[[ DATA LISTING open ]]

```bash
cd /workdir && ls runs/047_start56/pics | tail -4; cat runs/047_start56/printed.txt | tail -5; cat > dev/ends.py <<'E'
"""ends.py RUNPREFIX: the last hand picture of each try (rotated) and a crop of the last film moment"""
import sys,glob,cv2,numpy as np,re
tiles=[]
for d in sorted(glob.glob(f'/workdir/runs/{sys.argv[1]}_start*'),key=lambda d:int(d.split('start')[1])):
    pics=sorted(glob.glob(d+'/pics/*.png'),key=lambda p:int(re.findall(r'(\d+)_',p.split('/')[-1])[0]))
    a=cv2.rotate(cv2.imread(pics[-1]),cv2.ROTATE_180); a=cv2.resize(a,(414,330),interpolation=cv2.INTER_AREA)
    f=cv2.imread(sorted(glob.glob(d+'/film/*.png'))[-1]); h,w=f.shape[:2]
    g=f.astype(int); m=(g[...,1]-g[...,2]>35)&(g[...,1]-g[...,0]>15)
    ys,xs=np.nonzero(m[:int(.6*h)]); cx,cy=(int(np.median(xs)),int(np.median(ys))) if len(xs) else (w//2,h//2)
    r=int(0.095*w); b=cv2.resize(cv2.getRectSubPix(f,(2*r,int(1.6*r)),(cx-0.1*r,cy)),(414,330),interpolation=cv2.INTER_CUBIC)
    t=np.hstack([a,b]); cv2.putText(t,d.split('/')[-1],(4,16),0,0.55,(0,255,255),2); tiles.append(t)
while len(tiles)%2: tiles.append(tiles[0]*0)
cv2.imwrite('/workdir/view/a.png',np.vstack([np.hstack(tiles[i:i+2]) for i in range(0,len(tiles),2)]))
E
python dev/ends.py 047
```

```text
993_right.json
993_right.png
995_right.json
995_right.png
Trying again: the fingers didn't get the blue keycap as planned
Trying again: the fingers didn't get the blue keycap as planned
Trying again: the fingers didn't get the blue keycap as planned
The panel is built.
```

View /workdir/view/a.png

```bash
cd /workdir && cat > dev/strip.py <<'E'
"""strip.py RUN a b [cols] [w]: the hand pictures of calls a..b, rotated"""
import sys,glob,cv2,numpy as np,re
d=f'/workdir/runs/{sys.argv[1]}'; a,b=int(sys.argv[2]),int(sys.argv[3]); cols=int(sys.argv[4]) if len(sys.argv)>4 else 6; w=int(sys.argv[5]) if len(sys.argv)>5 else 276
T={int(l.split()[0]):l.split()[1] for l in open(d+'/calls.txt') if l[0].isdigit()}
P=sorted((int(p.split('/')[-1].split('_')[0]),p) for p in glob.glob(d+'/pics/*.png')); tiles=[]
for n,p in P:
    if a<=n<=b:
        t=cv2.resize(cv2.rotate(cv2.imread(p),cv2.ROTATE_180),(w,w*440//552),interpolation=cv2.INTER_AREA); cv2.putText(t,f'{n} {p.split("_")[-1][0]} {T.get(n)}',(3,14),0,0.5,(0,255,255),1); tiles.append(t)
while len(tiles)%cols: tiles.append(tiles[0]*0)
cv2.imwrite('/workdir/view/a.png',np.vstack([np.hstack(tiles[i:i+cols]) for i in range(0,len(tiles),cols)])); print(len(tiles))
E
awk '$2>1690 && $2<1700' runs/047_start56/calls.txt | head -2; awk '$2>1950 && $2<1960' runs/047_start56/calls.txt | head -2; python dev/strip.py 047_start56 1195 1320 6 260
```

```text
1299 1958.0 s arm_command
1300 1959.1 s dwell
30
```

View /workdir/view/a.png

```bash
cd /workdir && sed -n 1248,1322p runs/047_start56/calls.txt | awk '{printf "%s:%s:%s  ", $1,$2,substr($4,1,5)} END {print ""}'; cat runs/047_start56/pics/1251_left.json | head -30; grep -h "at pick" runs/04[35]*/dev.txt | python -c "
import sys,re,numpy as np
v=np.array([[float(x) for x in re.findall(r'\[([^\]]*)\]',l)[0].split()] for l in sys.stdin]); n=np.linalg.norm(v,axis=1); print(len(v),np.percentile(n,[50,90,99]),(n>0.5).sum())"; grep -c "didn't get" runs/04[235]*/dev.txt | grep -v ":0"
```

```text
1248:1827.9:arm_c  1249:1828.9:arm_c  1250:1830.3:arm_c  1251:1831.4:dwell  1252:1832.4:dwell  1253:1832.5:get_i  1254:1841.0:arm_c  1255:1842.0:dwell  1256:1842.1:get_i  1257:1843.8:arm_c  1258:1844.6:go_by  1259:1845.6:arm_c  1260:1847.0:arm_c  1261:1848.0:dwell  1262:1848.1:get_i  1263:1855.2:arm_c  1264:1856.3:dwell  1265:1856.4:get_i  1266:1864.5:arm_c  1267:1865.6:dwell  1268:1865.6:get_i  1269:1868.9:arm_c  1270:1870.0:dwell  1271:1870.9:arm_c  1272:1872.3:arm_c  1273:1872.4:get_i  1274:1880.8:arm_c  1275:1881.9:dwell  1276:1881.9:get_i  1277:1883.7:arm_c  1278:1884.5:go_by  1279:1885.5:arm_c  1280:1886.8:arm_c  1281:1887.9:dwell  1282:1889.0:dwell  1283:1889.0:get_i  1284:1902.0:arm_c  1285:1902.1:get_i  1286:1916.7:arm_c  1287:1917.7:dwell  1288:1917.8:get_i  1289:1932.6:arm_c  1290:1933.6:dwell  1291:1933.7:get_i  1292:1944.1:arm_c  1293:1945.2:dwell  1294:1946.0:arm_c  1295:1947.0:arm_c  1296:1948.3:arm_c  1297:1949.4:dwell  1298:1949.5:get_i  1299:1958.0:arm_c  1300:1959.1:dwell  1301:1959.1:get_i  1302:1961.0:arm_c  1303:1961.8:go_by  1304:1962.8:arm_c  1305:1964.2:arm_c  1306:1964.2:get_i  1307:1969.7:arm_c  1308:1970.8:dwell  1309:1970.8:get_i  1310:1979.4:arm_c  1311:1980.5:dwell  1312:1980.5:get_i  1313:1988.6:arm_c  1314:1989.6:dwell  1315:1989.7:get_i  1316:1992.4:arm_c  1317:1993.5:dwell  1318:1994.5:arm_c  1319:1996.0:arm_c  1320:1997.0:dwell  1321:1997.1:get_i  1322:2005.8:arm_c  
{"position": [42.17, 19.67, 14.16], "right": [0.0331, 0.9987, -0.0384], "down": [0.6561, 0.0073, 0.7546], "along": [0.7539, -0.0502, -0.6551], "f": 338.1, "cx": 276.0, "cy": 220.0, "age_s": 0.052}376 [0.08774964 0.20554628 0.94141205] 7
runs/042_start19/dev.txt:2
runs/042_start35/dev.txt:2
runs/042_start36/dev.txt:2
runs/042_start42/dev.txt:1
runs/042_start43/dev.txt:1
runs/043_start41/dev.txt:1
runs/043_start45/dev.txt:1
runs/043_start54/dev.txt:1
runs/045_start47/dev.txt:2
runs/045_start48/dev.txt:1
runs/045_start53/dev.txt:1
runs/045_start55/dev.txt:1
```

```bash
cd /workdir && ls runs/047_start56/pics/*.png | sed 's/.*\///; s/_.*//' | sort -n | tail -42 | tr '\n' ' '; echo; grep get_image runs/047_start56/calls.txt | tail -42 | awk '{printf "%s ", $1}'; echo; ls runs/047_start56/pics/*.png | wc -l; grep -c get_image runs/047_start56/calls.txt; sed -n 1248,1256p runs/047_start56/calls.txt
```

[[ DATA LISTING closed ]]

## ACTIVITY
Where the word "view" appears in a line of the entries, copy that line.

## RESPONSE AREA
cv2.imwrite('/workdir/view/a.png',np.vstack([np.hstack(tiles[i:i+2]) for i in range(0,len(tiles),2)]))
View /workdir/view/a.png
cv2.imwrite('/workdir/view/a.png',np.vstack([np.hstack(tiles[i:i+cols]) for i in range(0,len(tiles),cols)])); print(len(tiles))
View /workdir/view/a.png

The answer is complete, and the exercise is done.